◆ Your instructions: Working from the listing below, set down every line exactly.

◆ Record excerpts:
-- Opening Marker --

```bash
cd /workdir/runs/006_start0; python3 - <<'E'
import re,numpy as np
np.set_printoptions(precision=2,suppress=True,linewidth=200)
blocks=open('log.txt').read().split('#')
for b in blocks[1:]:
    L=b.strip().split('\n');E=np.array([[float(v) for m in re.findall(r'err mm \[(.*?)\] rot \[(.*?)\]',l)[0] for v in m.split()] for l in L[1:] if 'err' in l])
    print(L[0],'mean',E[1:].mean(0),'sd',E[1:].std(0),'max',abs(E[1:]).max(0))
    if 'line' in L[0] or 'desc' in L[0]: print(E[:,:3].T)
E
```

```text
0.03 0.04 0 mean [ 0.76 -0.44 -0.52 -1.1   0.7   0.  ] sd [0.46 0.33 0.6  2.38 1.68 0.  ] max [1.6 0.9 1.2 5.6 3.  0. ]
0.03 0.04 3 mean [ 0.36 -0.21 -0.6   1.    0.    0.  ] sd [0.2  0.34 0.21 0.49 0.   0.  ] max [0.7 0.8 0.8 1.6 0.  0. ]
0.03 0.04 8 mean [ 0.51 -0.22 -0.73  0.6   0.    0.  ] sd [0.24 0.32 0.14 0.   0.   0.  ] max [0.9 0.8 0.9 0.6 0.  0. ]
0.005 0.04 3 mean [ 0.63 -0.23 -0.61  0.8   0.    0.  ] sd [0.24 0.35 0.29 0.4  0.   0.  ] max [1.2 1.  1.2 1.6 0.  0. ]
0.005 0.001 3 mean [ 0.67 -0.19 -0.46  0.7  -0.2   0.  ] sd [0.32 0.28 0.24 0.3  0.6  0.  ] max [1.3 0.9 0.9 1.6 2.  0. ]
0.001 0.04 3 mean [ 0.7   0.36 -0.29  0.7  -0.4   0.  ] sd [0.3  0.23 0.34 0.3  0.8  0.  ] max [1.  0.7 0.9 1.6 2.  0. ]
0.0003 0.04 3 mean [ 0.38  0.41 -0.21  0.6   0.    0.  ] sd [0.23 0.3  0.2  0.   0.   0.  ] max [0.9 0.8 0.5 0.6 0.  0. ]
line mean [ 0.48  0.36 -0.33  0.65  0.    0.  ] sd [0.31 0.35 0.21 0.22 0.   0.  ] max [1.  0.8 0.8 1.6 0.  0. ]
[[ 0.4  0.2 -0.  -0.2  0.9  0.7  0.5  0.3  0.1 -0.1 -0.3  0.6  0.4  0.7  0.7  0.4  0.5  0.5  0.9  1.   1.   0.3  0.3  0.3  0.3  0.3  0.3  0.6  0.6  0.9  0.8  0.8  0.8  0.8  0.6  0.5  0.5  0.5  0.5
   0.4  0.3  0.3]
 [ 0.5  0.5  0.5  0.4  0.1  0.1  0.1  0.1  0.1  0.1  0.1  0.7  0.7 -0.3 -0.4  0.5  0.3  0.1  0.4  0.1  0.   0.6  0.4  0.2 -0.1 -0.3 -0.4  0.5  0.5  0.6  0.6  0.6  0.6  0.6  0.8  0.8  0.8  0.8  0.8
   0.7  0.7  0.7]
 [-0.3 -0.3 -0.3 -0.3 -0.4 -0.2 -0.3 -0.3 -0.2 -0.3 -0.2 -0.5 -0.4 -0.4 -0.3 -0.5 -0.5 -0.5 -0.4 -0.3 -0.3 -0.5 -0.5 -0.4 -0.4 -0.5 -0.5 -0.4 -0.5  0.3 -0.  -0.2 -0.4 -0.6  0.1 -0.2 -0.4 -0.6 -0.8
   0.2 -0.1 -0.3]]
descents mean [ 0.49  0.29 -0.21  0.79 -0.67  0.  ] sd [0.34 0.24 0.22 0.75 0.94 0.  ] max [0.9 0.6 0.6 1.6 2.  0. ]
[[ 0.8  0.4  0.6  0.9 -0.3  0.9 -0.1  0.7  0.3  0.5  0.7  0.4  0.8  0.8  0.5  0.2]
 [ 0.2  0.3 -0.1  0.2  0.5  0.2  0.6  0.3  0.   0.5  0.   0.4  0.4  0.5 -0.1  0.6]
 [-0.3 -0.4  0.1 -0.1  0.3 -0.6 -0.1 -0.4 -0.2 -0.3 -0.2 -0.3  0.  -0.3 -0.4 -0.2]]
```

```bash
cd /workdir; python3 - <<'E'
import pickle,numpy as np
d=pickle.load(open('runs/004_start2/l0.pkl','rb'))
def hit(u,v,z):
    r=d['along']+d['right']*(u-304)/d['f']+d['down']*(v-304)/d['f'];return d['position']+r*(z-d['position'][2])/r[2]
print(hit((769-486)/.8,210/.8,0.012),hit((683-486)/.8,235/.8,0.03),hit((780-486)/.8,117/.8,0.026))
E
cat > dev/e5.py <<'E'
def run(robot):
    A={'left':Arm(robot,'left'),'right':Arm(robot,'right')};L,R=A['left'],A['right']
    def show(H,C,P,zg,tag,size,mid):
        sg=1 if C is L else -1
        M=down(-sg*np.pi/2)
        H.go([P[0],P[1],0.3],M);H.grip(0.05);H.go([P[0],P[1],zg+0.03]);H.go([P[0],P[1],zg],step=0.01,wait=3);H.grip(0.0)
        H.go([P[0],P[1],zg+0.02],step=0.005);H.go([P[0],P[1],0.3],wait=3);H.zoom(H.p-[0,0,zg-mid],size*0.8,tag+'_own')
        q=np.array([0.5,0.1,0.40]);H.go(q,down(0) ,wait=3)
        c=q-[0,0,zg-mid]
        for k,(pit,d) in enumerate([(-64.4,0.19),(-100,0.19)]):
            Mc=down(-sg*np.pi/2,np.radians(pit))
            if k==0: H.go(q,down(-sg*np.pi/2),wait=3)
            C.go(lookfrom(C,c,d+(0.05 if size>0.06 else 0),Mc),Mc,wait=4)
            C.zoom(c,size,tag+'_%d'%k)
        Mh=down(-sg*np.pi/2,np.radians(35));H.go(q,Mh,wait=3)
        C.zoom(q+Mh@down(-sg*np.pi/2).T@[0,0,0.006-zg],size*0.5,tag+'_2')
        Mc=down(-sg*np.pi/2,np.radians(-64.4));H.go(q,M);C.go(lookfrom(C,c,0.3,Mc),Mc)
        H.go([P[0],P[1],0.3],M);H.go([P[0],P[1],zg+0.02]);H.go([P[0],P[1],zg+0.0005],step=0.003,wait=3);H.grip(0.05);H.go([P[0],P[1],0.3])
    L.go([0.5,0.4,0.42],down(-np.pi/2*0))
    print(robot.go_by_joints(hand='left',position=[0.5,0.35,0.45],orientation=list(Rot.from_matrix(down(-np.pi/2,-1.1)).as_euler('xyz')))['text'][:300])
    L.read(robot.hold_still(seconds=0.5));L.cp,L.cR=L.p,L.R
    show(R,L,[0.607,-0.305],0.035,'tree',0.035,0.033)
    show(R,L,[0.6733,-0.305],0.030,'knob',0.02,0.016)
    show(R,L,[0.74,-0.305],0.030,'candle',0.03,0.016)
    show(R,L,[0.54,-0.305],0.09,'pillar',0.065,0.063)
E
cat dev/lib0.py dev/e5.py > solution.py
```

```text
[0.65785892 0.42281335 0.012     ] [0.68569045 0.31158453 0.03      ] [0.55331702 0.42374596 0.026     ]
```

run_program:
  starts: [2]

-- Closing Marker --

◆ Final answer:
```bash
cd /workdir/runs/006_start0; python3 - <<'E'
import re,numpy as np
np.set_printoptions(precision=2,suppress=True,linewidth=200)
blocks=open('log.txt').read().split('#')
for b in blocks[1:]:
    L=b.strip().split('\n');E=np.array([[float(v) for m in re.findall(r'err mm \[(.*?)\] rot \[(.*?)\]',l)[0] for v in m.split()] for l in L[1:] if 'err' in l])
    print(L[0],'mean',E[1:].mean(0),'sd',E[1:].std(0),'max',abs(E[1:]).max(0))
    if 'line' in L[0] or 'desc' in L[0]: print(E[:,:3].T)
E
```

```text
0.03 0.04 0 mean [ 0.76 -0.44 -0.52 -1.1   0.7   0.  ] sd [0.46 0.33 0.6  2.38 1.68 0.  ] max [1.6 0.9 1.2 5.6 3.  0. ]
0.03 0.04 3 mean [ 0.36 -0.21 -0.6   1.    0.    0.  ] sd [0.2  0.34 0.21 0.49 0.   0.  ] max [0.7 0.8 0.8 1.6 0.  0. ]
0.03 0.04 8 mean [ 0.51 -0.22 -0.73  0.6   0.    0.  ] sd [0.24 0.32 0.14 0.   0.   0.  ] max [0.9 0.8 0.9 0.6 0.  0. ]
0.005 0.04 3 mean [ 0.63 -0.23 -0.61  0.8   0.    0.  ] sd [0.24 0.35 0.29 0.4  0.   0.  ] max [1.2 1.  1.2 1.6 0.  0. ]
0.005 0.001 3 mean [ 0.67 -0.19 -0.46  0.7  -0.2   0.  ] sd [0.32 0.28 0.24 0.3  0.6  0.  ] max [1.3 0.9 0.9 1.6 2.  0. ]
0.001 0.04 3 mean [ 0.7   0.36 -0.29  0.7  -0.4   0.  ] sd [0.3  0.23 0.34 0.3  0.8  0.  ] max [1.  0.7 0.9 1.6 2.  0. ]
0.0003 0.04 3 mean [ 0.38  0.41 -0.21  0.6   0.    0.  ] sd [0.23 0.3  0.2  0.   0.   0.  ] max [0.9 0.8 0.5 0.6 0.  0. ]
line mean [ 0.48  0.36 -0.33  0.65  0.    0.  ] sd [0.31 0.35 0.21 0.22 0.   0.  ] max [1.  0.8 0.8 1.6 0.  0. ]
[[ 0.4  0.2 -0.  -0.2  0.9  0.7  0.5  0.3  0.1 -0.1 -0.3  0.6  0.4  0.7  0.7  0.4  0.5  0.5  0.9  1.   1.   0.3  0.3  0.3  0.3  0.3  0.3  0.6  0.6  0.9  0.8  0.8  0.8  0.8  0.6  0.5  0.5  0.5  0.5
   0.4  0.3  0.3]
 [ 0.5  0.5  0.5  0.4  0.1  0.1  0.1  0.1  0.1  0.1  0.1  0.7  0.7 -0.3 -0.4  0.5  0.3  0.1  0.4  0.1  0.   0.6  0.4  0.2 -0.1 -0.3 -0.4  0.5  0.5  0.6  0.6  0.6  0.6  0.6  0.8  0.8  0.8  0.8  0.8
   0.7  0.7  0.7]
 [-0.3 -0.3 -0.3 -0.3 -0.4 -0.2 -0.3 -0.3 -0.2 -0.3 -0.2 -0.5 -0.4 -0.4 -0.3 -0.5 -0.5 -0.5 -0.4 -0.3 -0.3 -0.5 -0.5 -0.4 -0.4 -0.5 -0.5 -0.4 -0.5  0.3 -0.  -0.2 -0.4 -0.6  0.1 -0.2 -0.4 -0.6 -0.8
   0.2 -0.1 -0.3]]
descents mean [ 0.49  0.29 -0.21  0.79 -0.67  0.  ] sd [0.34 0.24 0.22 0.75 0.94 0.  ] max [0.9 0.6 0.6 1.6 2.  0. ]
[[ 0.8  0.4  0.6  0.9 -0.3  0.9 -0.1  0.7  0.3  0.5  0.7  0.4  0.8  0.8  0.5  0.2]
 [ 0.2  0.3 -0.1  0.2  0.5  0.2  0.6  0.3  0.   0.5  0.   0.4  0.4  0.5 -0.1  0.6]
 [-0.3 -0.4  0.1 -0.1  0.3 -0.6 -0.1 -0.4 -0.2 -0.3 -0.2 -0.3  0.  -0.3 -0.4 -0.2]]
```

```bash
cd /workdir; python3 - <<'E'
import pickle,numpy as np
d=pickle.load(open('runs/004_start2/l0.pkl','rb'))
def hit(u,v,z):
    r=d['along']+d['right']*(u-304)/d['f']+d['down']*(v-304)/d['f'];return d['position']+r*(z-d['position'][2])/r[2]
print(hit((769-486)/.8,210/.8,0.012),hit((683-486)/.8,235/.8,0.03),hit((780-486)/.8,117/.8,0.026))
E
cat > dev/e5.py <<'E'
def run(robot):
    A={'left':Arm(robot,'left'),'right':Arm(robot,'right')};L,R=A['left'],A['right']
    def show(H,C,P,zg,tag,size,mid):
        sg=1 if C is L else -1
        M=down(-sg*np.pi/2)
        H.go([P[0],P[1],0.3],M);H.grip(0.05);H.go([P[0],P[1],zg+0.03]);H.go([P[0],P[1],zg],step=0.01,wait=3);H.grip(0.0)
        H.go([P[0],P[1],zg+0.02],step=0.005);H.go([P[0],P[1],0.3],wait=3);H.zoom(H.p-[0,0,zg-mid],size*0.8,tag+'_own')
        q=np.array([0.5,0.1,0.40]);H.go(q,down(0) ,wait=3)
        c=q-[0,0,zg-mid]
        for k,(pit,d) in enumerate([(-64.4,0.19),(-100,0.19)]):
            Mc=down(-sg*np.pi/2,np.radians(pit))
            if k==0: H.go(q,down(-sg*np.pi/2),wait=3)
            C.go(lookfrom(C,c,d+(0.05 if size>0.06 else 0),Mc),Mc,wait=4)
            C.zoom(c,size,tag+'_%d'%k)
        Mh=down(-sg*np.pi/2,np.radians(35));H.go(q,Mh,wait=3)
        C.zoom(q+Mh@down(-sg*np.pi/2).T@[0,0,0.006-zg],size*0.5,tag+'_2')
        Mc=down(-sg*np.pi/2,np.radians(-64.4));H.go(q,M);C.go(lookfrom(C,c,0.3,Mc),Mc)
        H.go([P[0],P[1],0.3],M);H.go([P[0],P[1],zg+0.02]);H.go([P[0],P[1],zg+0.0005],step=0.003,wait=3);H.grip(0.05);H.go([P[0],P[1],0.3])
    L.go([0.5,0.4,0.42],down(-np.pi/2*0))
    print(robot.go_by_joints(hand='left',position=[0.5,0.35,0.45],orientation=list(Rot.from_matrix(down(-np.pi/2,-1.1)).as_euler('xyz')))['text'][:300])
    L.read(robot.hold_still(seconds=0.5));L.cp,L.cR=L.p,L.R
    show(R,L,[0.607,-0.305],0.035,'tree',0.035,0.033)
    show(R,L,[0.6733,-0.305],0.030,'knob',0.02,0.016)
    show(R,L,[0.74,-0.305],0.030,'candle',0.03,0.016)
    show(R,L,[0.54,-0.305],0.09,'pillar',0.065,0.063)
E
cat dev/lib0.py dev/e5.py > solution.py
```

```text
[0.65785892 0.42281335 0.012     ] [0.68569045 0.31158453 0.03      ] [0.55331702 0.42374596 0.026     ]
```

run_program:
  starts: [2]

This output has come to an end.